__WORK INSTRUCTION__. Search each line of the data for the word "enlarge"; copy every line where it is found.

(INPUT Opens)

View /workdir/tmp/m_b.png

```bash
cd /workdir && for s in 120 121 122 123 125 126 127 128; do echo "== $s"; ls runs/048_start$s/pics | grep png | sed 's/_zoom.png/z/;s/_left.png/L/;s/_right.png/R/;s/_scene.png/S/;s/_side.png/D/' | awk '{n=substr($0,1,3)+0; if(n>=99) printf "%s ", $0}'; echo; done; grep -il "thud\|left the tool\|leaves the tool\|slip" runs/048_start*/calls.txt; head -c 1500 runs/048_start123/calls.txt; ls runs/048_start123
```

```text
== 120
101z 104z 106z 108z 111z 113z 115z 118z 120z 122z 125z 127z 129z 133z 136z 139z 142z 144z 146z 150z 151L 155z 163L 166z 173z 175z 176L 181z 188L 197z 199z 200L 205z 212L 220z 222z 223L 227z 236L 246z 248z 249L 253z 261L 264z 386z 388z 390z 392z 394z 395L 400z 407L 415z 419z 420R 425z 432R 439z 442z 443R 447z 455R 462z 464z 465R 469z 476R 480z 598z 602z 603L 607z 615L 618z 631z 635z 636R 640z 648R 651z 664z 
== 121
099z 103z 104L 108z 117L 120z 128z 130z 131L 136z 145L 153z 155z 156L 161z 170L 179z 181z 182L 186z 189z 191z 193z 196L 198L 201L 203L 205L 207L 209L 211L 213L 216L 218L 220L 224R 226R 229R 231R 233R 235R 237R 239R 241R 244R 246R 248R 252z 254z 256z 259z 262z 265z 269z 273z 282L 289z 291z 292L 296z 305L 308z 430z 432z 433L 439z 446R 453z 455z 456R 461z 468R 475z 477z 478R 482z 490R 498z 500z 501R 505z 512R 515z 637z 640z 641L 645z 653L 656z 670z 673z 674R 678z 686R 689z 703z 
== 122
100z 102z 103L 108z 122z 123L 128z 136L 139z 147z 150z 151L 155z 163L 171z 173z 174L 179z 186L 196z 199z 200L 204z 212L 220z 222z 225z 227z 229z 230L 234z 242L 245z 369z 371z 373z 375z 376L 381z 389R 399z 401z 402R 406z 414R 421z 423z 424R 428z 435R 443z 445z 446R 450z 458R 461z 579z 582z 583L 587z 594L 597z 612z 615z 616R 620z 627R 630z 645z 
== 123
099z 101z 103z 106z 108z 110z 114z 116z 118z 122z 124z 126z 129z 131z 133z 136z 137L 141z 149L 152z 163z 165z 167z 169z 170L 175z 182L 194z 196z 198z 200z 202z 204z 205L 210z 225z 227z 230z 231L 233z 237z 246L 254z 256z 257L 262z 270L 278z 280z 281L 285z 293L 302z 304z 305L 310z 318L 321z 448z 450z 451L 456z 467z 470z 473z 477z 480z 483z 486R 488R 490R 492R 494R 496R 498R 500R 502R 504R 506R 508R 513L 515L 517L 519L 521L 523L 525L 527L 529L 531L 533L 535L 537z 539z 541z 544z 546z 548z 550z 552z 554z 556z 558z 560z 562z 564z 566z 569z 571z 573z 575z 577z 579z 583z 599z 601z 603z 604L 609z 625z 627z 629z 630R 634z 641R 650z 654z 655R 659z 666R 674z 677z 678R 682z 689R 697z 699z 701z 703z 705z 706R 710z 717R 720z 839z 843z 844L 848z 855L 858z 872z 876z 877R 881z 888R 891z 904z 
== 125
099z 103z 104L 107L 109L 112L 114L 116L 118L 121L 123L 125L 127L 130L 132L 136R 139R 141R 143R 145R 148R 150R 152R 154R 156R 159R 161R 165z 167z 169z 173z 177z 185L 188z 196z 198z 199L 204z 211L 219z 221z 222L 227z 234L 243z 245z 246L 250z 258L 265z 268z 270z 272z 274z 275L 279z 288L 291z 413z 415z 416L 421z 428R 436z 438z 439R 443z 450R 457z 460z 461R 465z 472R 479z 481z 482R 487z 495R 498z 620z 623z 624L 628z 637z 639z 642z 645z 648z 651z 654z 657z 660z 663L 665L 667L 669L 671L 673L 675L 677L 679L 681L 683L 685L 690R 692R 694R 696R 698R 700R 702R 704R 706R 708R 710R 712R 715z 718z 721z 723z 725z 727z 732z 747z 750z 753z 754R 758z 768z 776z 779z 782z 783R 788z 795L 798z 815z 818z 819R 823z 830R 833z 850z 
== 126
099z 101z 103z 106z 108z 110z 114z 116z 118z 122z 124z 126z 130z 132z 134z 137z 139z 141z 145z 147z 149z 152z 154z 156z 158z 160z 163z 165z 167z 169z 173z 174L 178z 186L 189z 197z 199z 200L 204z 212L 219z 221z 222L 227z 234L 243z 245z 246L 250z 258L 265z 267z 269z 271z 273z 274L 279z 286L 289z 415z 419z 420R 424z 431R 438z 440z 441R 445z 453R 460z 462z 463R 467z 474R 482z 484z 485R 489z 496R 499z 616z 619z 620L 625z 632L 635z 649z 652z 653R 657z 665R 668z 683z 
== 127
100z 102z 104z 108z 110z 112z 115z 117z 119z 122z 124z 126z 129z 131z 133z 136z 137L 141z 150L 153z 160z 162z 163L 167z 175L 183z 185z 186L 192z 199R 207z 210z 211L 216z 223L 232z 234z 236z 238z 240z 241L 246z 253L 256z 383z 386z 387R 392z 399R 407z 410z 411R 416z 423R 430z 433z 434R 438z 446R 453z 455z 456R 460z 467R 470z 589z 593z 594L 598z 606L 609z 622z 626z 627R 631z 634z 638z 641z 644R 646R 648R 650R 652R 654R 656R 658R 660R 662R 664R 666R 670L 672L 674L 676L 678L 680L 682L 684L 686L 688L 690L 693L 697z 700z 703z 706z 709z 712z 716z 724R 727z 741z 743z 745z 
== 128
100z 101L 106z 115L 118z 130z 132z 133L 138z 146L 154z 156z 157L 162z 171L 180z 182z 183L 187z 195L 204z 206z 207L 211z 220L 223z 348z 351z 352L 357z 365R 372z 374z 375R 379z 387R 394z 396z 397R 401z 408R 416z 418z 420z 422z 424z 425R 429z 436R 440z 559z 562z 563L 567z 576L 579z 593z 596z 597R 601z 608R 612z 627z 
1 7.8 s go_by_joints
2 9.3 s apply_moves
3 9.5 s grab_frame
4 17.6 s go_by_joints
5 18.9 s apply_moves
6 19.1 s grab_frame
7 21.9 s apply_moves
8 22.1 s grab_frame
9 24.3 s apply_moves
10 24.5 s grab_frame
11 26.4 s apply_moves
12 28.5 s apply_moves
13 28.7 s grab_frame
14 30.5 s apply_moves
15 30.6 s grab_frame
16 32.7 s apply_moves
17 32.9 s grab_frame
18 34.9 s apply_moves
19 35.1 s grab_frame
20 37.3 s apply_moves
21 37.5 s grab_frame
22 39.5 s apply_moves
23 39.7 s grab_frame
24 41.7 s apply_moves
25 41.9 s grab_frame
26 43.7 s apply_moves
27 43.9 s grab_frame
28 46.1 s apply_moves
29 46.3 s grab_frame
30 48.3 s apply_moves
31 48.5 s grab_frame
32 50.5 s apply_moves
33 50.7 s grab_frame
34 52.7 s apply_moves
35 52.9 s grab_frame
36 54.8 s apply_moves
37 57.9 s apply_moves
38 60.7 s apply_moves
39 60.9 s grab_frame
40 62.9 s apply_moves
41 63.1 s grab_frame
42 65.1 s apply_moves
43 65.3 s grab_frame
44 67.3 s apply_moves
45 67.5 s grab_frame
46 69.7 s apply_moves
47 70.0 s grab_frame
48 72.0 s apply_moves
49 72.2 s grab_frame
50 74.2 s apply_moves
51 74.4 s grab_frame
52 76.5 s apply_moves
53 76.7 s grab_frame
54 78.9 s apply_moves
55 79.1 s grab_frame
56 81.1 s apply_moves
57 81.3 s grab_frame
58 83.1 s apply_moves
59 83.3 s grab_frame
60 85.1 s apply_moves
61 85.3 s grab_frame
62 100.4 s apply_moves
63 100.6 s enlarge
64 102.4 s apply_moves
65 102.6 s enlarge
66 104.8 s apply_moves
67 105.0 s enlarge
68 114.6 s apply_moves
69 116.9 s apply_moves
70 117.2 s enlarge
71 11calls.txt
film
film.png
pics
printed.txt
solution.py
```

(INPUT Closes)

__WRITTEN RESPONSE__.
63 100.6 s enlarge
65 102.6 s enlarge
67 105.0 s enlarge
70 117.2 s enlarge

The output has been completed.